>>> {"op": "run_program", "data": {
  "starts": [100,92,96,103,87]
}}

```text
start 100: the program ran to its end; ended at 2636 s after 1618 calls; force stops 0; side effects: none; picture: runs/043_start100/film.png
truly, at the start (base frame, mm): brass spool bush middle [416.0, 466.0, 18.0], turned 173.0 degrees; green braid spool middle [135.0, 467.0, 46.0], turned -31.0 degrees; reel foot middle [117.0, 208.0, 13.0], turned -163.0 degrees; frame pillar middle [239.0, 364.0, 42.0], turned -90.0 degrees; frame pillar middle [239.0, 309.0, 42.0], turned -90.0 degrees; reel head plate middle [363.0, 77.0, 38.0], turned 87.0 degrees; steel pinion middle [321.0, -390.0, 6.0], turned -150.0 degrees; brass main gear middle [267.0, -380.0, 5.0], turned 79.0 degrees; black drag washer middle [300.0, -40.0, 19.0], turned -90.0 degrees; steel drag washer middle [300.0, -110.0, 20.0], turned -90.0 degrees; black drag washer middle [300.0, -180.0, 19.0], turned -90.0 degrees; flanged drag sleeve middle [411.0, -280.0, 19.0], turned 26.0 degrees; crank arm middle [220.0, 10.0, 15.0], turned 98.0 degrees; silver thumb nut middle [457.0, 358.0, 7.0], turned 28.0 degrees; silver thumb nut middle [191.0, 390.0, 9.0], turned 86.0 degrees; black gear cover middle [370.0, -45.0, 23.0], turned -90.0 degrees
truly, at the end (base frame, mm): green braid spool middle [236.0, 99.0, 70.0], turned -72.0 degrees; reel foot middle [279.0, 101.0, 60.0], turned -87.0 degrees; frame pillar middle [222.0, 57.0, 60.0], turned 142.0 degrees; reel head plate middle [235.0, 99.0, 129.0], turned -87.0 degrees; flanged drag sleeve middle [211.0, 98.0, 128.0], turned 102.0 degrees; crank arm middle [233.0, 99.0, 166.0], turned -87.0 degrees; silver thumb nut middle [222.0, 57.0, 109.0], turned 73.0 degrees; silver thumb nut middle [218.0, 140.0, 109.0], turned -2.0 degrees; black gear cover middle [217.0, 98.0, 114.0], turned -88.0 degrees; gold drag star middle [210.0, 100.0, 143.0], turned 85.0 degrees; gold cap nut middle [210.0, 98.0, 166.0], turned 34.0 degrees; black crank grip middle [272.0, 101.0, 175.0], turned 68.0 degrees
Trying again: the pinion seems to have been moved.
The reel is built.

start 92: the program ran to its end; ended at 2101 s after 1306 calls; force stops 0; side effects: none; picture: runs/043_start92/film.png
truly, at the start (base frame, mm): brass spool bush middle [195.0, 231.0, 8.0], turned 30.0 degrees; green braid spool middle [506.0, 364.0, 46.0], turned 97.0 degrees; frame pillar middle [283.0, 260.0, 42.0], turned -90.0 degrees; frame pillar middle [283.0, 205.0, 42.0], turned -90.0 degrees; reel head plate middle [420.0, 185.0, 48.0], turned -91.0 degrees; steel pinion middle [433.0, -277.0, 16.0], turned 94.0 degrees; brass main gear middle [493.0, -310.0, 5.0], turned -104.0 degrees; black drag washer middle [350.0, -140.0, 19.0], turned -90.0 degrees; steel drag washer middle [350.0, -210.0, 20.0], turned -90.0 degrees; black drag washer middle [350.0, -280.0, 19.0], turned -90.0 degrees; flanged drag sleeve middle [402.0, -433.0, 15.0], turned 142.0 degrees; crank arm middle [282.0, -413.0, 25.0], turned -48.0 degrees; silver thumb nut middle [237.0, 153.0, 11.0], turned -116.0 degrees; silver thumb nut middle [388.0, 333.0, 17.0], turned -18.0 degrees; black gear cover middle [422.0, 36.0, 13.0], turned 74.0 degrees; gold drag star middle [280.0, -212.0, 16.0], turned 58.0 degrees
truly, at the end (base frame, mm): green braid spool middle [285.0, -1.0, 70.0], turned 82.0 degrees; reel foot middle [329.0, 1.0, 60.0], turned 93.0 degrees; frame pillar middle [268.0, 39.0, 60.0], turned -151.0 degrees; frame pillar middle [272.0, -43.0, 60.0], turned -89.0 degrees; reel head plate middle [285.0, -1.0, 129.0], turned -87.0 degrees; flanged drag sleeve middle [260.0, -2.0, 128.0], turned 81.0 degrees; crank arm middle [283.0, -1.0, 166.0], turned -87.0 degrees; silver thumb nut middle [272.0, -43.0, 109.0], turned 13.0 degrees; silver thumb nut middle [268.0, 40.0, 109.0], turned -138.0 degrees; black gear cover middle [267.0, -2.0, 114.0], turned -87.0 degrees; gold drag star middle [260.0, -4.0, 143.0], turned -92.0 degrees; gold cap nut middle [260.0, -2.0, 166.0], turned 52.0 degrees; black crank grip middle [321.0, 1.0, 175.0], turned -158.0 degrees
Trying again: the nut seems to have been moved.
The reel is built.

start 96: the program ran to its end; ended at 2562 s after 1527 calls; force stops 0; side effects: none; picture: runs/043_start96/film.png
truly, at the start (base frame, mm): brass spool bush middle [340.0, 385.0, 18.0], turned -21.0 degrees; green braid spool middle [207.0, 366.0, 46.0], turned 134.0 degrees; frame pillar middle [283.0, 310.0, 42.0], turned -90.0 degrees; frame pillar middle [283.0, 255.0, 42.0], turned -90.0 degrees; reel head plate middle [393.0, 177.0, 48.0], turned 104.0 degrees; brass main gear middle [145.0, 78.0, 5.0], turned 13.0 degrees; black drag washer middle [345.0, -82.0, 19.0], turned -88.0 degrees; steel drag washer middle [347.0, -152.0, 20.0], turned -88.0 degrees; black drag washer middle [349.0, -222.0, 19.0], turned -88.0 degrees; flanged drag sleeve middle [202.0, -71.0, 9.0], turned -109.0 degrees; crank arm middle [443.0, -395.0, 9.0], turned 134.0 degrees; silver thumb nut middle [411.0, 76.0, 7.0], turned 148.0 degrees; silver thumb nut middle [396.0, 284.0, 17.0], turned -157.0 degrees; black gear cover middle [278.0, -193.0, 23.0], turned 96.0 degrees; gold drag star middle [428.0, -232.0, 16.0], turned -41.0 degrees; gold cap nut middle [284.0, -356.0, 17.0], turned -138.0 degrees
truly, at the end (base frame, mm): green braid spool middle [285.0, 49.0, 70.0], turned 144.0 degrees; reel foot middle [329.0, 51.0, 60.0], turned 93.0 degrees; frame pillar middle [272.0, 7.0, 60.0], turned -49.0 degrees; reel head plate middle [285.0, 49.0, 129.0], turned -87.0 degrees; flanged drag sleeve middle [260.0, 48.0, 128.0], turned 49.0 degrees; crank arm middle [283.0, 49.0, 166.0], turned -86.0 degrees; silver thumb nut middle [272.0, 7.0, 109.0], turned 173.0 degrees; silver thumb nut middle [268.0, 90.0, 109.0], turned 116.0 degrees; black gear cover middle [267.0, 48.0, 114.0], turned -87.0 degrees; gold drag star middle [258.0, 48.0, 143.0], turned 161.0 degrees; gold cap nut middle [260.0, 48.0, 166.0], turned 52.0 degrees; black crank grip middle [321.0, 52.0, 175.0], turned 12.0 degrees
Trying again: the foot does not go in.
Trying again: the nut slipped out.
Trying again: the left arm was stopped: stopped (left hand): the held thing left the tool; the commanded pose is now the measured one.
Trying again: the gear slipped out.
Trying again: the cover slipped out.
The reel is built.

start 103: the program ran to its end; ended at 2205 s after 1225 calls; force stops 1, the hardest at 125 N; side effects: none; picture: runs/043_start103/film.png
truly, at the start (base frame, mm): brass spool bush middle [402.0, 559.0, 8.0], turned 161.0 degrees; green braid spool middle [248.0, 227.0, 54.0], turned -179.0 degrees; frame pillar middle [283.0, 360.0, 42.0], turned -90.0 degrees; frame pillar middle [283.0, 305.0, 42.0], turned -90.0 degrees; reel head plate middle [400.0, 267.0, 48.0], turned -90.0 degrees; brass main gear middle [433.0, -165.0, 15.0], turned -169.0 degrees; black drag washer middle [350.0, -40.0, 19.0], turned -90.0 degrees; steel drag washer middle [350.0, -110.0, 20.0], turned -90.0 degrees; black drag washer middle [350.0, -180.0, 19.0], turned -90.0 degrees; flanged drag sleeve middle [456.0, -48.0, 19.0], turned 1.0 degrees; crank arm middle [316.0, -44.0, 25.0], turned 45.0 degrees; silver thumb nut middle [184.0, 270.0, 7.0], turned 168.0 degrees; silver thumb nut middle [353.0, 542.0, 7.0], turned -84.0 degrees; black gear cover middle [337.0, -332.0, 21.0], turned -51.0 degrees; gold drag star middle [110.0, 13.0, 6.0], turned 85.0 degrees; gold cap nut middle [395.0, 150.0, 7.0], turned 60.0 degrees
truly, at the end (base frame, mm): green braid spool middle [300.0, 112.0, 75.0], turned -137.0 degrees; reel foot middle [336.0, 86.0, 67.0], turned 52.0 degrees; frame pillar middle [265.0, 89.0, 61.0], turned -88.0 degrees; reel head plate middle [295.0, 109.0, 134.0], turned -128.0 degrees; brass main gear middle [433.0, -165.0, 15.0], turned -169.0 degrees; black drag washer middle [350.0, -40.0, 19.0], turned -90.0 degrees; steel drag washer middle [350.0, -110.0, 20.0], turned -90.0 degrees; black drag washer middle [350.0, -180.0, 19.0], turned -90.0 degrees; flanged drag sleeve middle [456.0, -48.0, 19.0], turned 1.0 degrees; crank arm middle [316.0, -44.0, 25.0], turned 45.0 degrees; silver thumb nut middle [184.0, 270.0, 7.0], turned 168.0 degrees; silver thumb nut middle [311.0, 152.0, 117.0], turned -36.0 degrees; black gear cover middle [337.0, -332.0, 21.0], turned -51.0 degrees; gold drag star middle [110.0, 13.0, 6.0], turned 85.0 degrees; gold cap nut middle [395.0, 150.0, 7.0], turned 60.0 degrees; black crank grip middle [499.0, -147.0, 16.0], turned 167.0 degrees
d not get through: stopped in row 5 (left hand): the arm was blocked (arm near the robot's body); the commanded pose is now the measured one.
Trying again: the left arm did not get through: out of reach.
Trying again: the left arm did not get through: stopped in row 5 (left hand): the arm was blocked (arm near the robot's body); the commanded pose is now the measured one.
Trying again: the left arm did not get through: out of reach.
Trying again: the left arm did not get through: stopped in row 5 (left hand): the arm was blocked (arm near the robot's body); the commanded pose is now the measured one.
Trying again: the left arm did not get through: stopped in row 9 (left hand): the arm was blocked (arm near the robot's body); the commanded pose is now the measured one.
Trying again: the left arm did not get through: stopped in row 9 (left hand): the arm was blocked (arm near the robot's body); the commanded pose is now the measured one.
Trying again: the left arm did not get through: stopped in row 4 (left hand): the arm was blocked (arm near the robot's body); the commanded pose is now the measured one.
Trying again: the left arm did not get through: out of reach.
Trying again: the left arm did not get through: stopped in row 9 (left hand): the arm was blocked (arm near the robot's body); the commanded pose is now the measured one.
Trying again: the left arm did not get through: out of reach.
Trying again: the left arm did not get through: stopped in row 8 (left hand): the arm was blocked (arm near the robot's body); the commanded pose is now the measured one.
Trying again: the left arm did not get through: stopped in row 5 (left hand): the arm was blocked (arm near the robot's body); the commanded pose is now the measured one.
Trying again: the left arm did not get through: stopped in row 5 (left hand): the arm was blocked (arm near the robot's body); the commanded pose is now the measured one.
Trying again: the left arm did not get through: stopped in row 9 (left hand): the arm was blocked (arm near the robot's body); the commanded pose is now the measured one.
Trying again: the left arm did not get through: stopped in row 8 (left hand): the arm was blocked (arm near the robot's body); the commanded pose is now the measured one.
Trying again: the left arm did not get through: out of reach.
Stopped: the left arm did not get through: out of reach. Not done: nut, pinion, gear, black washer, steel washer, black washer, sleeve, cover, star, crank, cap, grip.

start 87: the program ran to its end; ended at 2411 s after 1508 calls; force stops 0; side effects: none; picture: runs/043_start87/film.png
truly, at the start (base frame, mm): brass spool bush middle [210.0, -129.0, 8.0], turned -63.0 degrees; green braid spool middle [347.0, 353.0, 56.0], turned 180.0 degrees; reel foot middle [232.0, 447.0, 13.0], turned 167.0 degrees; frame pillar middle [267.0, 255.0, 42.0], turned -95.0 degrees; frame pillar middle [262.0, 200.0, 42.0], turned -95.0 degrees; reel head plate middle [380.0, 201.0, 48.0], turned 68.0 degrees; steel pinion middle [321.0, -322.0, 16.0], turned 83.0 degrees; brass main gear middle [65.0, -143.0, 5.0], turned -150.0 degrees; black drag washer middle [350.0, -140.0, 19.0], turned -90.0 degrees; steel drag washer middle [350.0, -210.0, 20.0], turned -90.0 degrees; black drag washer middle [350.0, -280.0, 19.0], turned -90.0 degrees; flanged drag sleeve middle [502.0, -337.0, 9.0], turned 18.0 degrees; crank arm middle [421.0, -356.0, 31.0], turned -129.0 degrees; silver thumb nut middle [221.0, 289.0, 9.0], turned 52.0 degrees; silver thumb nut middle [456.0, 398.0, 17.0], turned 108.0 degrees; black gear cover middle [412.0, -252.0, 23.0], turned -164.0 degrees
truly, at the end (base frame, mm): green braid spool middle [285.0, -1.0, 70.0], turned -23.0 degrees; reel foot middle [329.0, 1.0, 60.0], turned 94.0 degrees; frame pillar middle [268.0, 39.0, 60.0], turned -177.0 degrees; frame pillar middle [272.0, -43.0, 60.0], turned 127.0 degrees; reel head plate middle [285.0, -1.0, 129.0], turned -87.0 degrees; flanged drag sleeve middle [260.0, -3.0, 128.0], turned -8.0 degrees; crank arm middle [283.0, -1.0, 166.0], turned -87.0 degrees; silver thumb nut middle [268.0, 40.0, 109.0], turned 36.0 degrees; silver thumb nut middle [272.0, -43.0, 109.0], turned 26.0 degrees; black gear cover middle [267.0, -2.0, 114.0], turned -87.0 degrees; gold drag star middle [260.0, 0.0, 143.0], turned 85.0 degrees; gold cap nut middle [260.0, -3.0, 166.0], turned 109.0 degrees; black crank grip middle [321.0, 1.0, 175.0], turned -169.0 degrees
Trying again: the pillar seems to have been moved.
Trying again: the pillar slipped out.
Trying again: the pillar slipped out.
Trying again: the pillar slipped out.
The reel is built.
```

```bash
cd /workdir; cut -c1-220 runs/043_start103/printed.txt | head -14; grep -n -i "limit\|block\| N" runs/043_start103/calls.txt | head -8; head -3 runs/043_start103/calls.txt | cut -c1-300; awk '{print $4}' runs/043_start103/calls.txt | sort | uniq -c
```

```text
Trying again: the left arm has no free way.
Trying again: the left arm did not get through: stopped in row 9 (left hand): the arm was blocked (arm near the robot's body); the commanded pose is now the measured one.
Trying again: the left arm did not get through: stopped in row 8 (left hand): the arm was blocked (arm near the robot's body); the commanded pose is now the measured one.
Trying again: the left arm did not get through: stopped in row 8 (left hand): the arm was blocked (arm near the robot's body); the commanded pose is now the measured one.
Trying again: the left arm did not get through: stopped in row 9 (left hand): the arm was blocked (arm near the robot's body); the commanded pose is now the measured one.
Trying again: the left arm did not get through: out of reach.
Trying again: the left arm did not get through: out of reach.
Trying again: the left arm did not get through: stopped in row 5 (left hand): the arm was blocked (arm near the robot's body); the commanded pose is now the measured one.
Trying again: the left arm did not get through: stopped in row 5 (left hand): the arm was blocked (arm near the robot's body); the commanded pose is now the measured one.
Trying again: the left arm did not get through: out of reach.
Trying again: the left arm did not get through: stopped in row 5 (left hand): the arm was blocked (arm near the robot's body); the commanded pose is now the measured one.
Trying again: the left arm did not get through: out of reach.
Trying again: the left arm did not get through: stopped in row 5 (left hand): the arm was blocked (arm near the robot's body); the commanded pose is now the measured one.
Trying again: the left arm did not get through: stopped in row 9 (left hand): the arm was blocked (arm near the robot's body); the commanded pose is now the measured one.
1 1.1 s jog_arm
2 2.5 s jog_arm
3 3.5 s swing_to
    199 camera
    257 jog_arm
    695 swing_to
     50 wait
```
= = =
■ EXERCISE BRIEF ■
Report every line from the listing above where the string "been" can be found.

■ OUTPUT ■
Trying again: the pinion seems to have been moved.
Trying again: the nut seems to have been moved.
Trying again: the pillar seems to have been moved.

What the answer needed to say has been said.